Korotko Pro
- Front cover of KP (2016)
- Type: Daily
- Format: Broadsheet
- Owner: Ukrainian Media Holding
- Publisher: Kepreyt Partners^{[citation needed]}
- Editor-in-chief: Oksana Bohdanova (since 2011)
- Founded: 1996
- Language: Ukrainian Russian (website only)
- Headquarters: Kyiv
- Circulation: Print circulation suspended in February 2022
- Sister newspapers: Komsomolskaya Pravda
- Website: kp.ua

= Korotko Pro =

Ukrainian newspaper

Korotko Pro (Коротко про; lit. 'Briefly about'), formerly KP in Ukraine (КП в Україні; КП в Украине) is a Ukrainian newspaper in Kyiv, the nation's capital. It is a Ukrainian language newspaper. Following the 24 February 2022 Russian invasion of Ukraine the distribution of printed newspapers was stopped and the newspaper became an online publication.

==History==
The first issue of the newspaper, then named Komsomolskaya Pravda in Ukraine (Комсомольская правда в Украине; Комсомольська правда в Україні), was published on 4 October 1996. It was founded under a license from the Russian newspaper Komsomolskaya Pravda.

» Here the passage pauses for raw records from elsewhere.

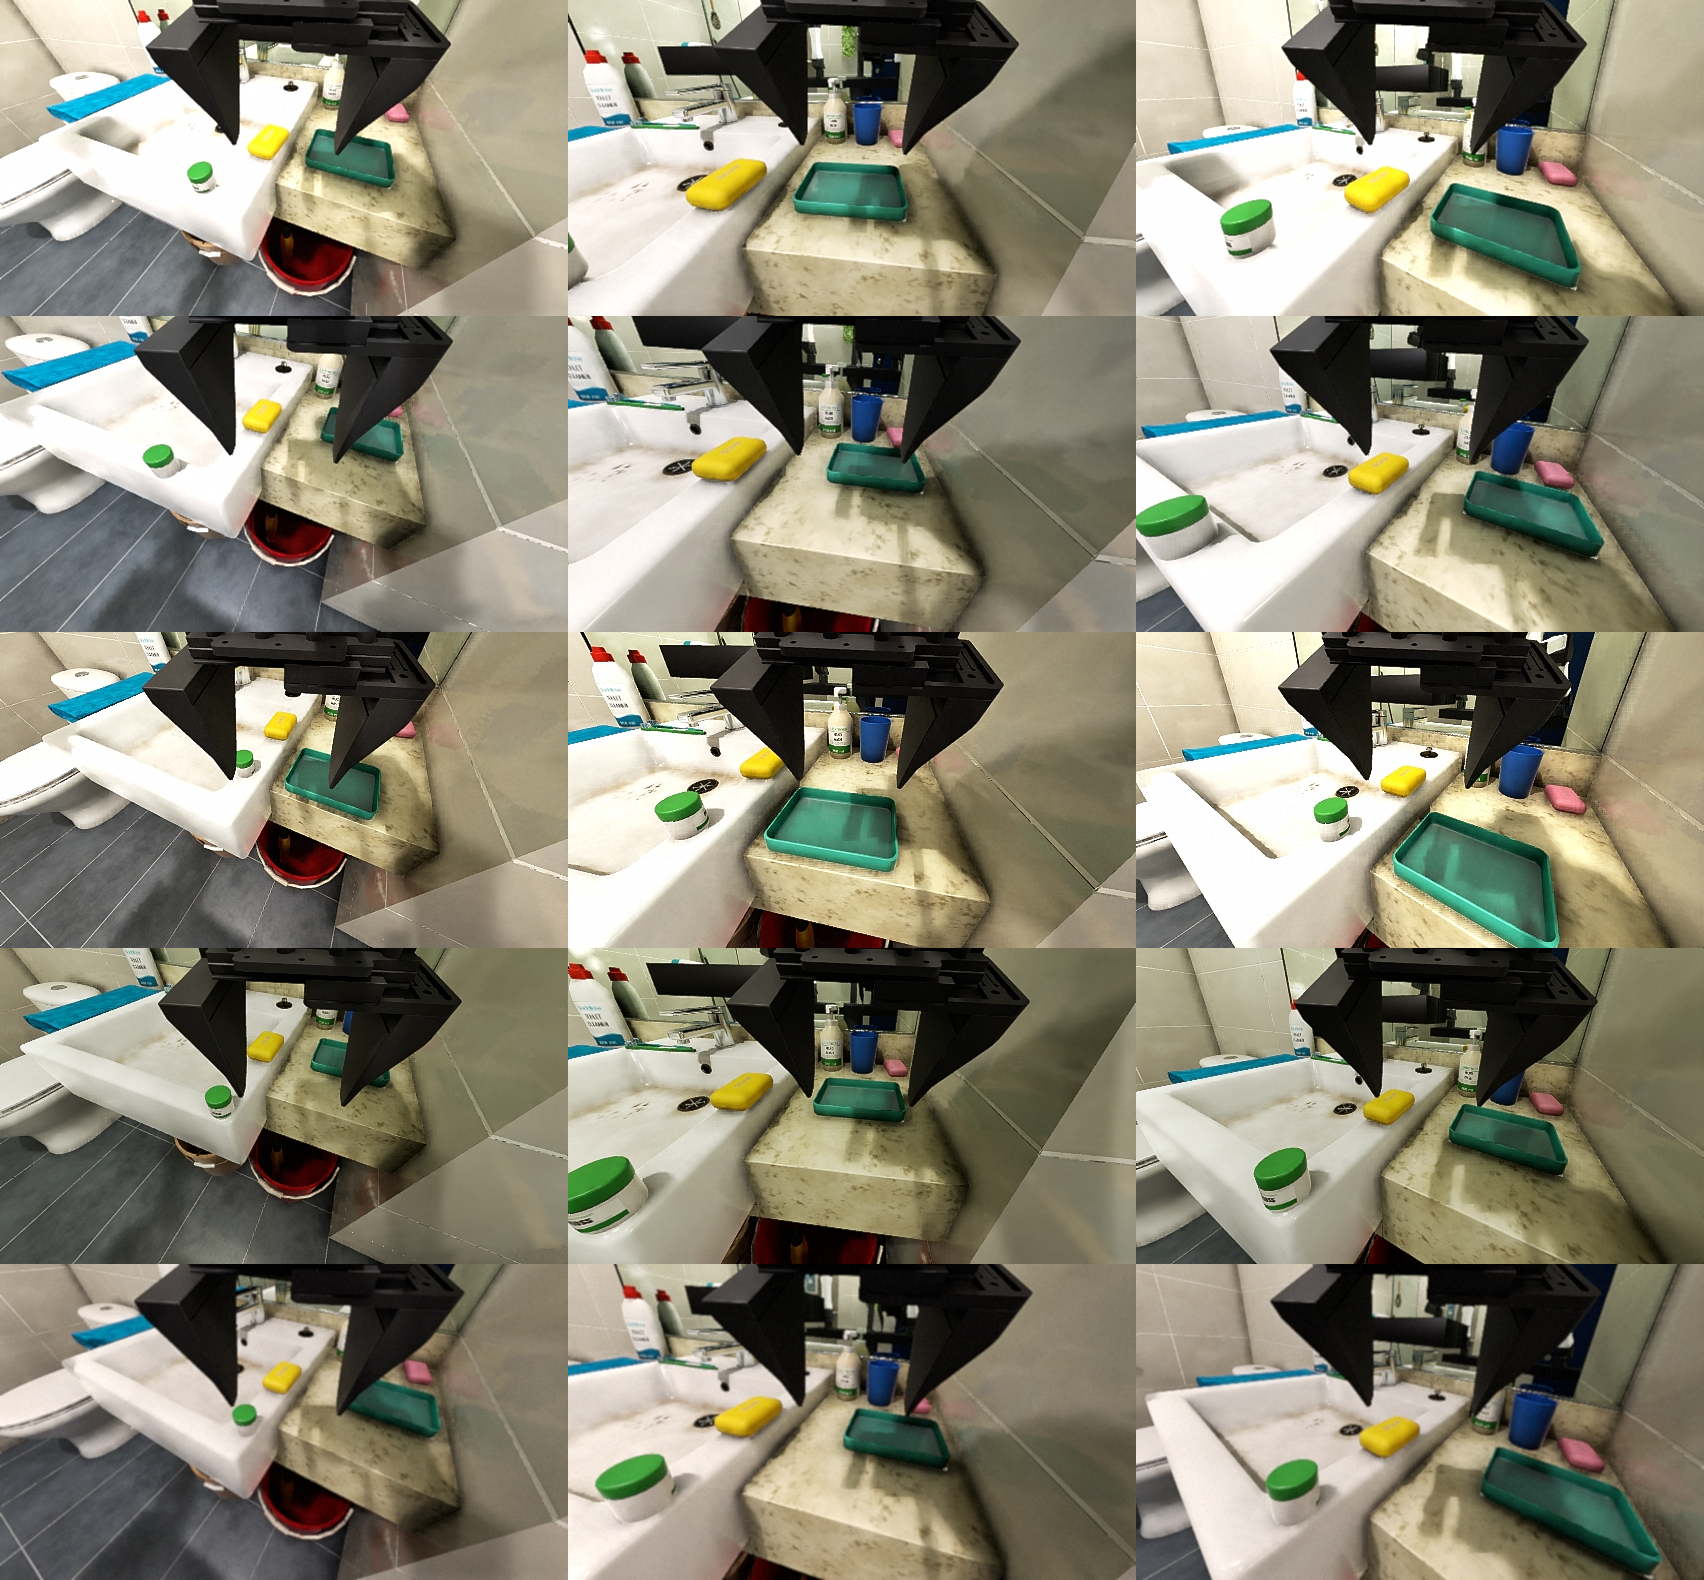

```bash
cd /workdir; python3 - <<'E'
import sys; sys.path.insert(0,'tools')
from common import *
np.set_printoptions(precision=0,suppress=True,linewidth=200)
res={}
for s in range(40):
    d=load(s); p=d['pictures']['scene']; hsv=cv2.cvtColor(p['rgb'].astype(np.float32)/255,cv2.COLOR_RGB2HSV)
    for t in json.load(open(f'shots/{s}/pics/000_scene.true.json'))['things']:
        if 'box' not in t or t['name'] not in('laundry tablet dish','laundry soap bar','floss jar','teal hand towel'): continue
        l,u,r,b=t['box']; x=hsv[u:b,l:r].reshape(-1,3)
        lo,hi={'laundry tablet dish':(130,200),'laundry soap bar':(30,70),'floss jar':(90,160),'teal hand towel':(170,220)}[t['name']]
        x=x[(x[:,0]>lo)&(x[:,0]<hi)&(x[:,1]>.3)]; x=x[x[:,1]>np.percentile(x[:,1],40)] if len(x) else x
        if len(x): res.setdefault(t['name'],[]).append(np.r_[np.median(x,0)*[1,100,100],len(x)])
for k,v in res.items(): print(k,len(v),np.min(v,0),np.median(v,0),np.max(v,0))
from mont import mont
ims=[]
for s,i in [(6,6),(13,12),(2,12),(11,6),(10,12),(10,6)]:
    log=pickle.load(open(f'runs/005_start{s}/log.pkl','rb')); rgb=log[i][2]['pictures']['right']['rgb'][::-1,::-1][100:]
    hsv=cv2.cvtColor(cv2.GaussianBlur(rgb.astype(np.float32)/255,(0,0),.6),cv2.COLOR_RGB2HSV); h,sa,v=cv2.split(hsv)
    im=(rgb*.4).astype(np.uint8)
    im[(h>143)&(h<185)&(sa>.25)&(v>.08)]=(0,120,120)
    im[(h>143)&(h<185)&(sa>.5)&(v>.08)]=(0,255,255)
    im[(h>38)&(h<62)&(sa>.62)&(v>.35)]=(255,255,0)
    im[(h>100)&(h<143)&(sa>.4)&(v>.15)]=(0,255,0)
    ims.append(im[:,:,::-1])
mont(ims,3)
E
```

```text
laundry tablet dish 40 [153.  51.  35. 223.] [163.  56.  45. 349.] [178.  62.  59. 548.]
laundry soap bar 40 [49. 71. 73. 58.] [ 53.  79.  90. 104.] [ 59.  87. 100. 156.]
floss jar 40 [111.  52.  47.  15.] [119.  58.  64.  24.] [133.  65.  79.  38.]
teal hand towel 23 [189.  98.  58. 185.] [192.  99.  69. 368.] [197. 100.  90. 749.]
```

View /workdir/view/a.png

The newspaper was exclusively in Russian.

The website version of the newspaper was launched in February 2001, the website address was kp.kiev.ua; in October 2007 it was moved to the address kp.ua.

In March 2009, the paper was awarded a "Newspaper of the Year 2008" award.

In 2013 the publication became part of the United Media Holding group, created by Boris Lozhkin and owned by Serhiy Kurchenko.

In 2014, and due to the Russian annexation of Crimea and the War in Donbas, the newspaper stopped being published in Crimea and in the Donetsk People's Republic and Luhansk People's Republic-controlled parts of the Donetsk and Luhansk Oblasts.

In order to comply with Ukrainian decommunization laws the newspaper changed its name from Komsomolskaya Pravda in Ukraine to KP, abbreviation from the publishing company Kepreyt Partners in January 2016. However, the newspaper stressed it was never a "mouthpiece" of the Komsomol, the youth wing of the Communist Party of the Soviet Union. Just prior to its name change the newspaper was published six times a week (and it continued to come out six times a week).

In 2018, the Institute of Mass Information and texty.org.ua analyzed the top 50 Ukrainian news sites to create a media rating of unreliability. KP in Ukraine was ranked 11th, with 81 reliable news items, 13 news items with unreliable sources of information, and 6 unreliable news items. Among these new, 10 had manipulative headlines, and 10 news used emotional manipulation. One fake news and one news item containing hate speech were also detected. At the same time, the parent publication Komsomolskaya Pravda took the first place in this anti-rating, with the largest number of fakes and news containing hate speech.

In September 2019 a court decision transferred the United Media Holding group and its entire portfolio to the state.

From March to June 2020, the newspaper was not published due to the COVID-19 pandemic.

The newspaper's printed version stopped being exclusively in Russian on 13 January 2022 due to the 2019 law on "On protecting the functioning of the Ukrainian language as the state language" coming into force. On 13 January 2022 the publication switched from Russian to Ukrainian in the printed version of the newspaper. The website of the newspaper got a Ukrainian-language version, next to the already being in existence Russian-language version, in September 2021 also because of the 2019 language law.

Following the 24 February 2022 Russian invasion of Ukraine the newspaper stopped the distribution of printed editions and the newspaper became an online publication.

On 29 December 2023, it was announced that the newspaper would be called "Korotko Pro" starting in 2024.